Jim: It probably reinforced what I already was trying to do, maybe unconsciously, which was to think of the guitar as a small orchestra, or something like that. And he, Mr. Gomez, was really great about what kind of sound you get out of a string. Well, I was trying to play this way. There was a funny moment too. He was writing, I don’t think it was an orchestra score, but he was writing a piece for a movie about Mexican men–they went searching for gold–so he asked me to look at it. Let’s see: [speaking rhythmically] Three men went searching, searching for gold. And when they started. And-when-they-started–that’s five, but he had six notes there. So I was very cautious. I said, “Mr. Gomez, I think you have one too many.” “And when they a-started” Then he said “Oh!” [laughs] But, yeah, that was a great experience for me because he was so sensitive to how the string sounded in different–if you hit the string down towards the bridge or if you hit it up towards the neck. I was really fortunate, the people that I fell in with that way.

Chris: In Cleveland, you majored in theory, yes?

Jim: Yeah, music theory, right.

Chris: Well how do you feel that non-jazz curriculum contributed to your jazz playing?

Jim: Well, the ear training was incredible, and I discovered a whole bunch of stuff that I hadn’t–I think I even say in this book–I knew nothing about classical music. I think I liked Stravinsky because it made me think of Woody Her- man’s band. And Hindemith: I thought maybe Stan Kenton’s band. And Mozart I thought was silly, and at five years Mozart became a genius. And then I got really hooked on Bela Bartok. I knew nothing about that kind of music, and he became my unconscious mentor when I was in school. So I’m sure it really had a big effect on my playing. I was in a terrific school, and the guy that I studied composition with, he was from Vienna, had to leave because of the Nazis. He was involved with Arnold Schoenberg and all that stuff. There was incredible people there, but again, no jazz and no guitar. So I was [studying] music theory, and I had to work really hard on the piano.

Chris: What does the body of work of Charlie Christian mean to you?
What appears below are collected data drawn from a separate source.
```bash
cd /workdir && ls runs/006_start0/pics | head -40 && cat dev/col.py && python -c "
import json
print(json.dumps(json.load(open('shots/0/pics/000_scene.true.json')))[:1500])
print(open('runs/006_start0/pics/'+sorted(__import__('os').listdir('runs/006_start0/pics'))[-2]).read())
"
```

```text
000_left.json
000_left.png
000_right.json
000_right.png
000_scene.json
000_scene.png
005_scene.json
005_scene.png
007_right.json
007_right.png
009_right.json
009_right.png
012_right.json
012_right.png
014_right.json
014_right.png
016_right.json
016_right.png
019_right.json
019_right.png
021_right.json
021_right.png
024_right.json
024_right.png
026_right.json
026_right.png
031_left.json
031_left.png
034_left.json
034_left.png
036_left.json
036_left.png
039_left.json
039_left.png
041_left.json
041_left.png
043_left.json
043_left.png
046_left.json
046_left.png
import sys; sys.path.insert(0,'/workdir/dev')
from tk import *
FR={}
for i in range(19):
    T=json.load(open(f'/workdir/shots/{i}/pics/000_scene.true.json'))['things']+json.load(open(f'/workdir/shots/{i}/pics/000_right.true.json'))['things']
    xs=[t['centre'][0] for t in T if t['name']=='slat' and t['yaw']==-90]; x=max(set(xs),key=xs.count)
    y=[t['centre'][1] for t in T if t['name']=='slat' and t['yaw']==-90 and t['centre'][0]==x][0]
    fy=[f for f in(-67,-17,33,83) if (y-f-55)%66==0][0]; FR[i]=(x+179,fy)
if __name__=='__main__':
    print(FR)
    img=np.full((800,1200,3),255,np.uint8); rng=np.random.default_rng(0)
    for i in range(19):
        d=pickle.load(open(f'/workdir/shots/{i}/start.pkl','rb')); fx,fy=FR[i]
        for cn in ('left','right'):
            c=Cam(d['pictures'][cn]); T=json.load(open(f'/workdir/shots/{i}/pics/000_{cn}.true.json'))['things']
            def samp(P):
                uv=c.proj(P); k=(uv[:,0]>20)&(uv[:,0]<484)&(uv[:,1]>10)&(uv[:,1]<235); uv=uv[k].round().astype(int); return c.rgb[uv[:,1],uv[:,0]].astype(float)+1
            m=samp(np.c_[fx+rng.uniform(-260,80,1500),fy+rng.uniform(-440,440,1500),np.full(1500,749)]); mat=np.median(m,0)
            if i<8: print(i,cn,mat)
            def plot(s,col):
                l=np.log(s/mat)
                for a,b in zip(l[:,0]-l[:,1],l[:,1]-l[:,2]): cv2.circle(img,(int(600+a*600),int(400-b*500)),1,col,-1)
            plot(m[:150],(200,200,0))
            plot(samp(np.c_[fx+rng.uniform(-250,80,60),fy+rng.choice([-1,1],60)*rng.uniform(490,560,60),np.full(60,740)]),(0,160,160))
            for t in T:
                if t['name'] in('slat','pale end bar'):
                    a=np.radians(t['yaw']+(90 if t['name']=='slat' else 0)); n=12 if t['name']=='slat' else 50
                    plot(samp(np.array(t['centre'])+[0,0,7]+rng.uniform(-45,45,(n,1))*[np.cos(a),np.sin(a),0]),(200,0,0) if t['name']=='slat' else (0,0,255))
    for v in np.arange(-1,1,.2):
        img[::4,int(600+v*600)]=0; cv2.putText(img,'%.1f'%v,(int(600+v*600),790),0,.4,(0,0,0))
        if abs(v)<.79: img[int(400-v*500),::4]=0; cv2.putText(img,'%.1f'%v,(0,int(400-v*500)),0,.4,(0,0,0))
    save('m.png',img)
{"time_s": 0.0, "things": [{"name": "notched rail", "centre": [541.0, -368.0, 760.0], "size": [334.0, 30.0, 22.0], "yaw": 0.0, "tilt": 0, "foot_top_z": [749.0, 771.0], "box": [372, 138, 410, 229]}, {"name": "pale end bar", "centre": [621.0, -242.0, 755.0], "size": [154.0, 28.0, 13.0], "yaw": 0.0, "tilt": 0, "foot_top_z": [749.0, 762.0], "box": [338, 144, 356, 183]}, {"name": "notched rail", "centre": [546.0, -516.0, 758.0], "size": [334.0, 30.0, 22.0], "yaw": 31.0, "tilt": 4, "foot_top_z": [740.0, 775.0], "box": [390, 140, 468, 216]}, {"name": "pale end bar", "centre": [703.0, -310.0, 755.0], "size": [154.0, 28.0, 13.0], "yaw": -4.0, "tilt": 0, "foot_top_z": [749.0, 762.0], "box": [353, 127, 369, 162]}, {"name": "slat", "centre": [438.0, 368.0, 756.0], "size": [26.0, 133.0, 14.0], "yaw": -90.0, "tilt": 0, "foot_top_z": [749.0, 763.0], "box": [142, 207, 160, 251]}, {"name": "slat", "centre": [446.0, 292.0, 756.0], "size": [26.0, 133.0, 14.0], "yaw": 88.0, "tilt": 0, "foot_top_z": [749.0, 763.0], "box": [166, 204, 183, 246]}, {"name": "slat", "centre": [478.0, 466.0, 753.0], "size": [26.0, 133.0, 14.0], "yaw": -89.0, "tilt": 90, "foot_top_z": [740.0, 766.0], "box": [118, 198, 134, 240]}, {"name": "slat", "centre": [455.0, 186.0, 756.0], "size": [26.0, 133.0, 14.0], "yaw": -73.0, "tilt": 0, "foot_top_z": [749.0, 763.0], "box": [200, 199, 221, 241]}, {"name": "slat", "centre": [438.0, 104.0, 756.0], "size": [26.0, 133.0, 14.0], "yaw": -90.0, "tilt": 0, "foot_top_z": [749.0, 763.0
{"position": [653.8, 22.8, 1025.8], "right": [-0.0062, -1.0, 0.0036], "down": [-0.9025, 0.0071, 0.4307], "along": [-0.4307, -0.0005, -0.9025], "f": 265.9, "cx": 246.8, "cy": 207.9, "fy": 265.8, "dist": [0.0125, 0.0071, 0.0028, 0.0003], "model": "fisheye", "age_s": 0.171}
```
Jim: He was just so incredible. And there are a bunch of jam session [recordings] too. I think Thelonious Monk was involved. But there was something about how decisive his playing was, and clear, crystal clear, and great. And it swung like–almost etched in stone, or whatever you do. I still can’t get over that when I hear his records; it’s just so clear. No nonsense at all. I don’t even think he made it to age 25; I think he died really young. I call him my spiritual awakening.

Chris: What about Django?

Jim: That was amazing too, in the other way, though. Actually, I got to meet Django’s son one time. Babik, I think was his name. There was a Django Reinhardt festival along that river where Reinhardt grew up, and I played with Larry Goldings, piano player. We played on that outdoor festival, and Django’s son played before us. Embed from Getty Images

Chris: I think he heard us. [gesturing to Jim’s dog, Django, who had come into the room]

Jim: There we are. Hello there, Django! [laughs] That’s funny because Django was known for his acoustic guitar. And Babik had these huge amplifiers. It’s like, “I’m going in a different direction, and to hell with that.” But for some reason, that things that he played, they don’t really stick with me. My whole brain set is different from that, but I really admire what he did, especially with these two fingers.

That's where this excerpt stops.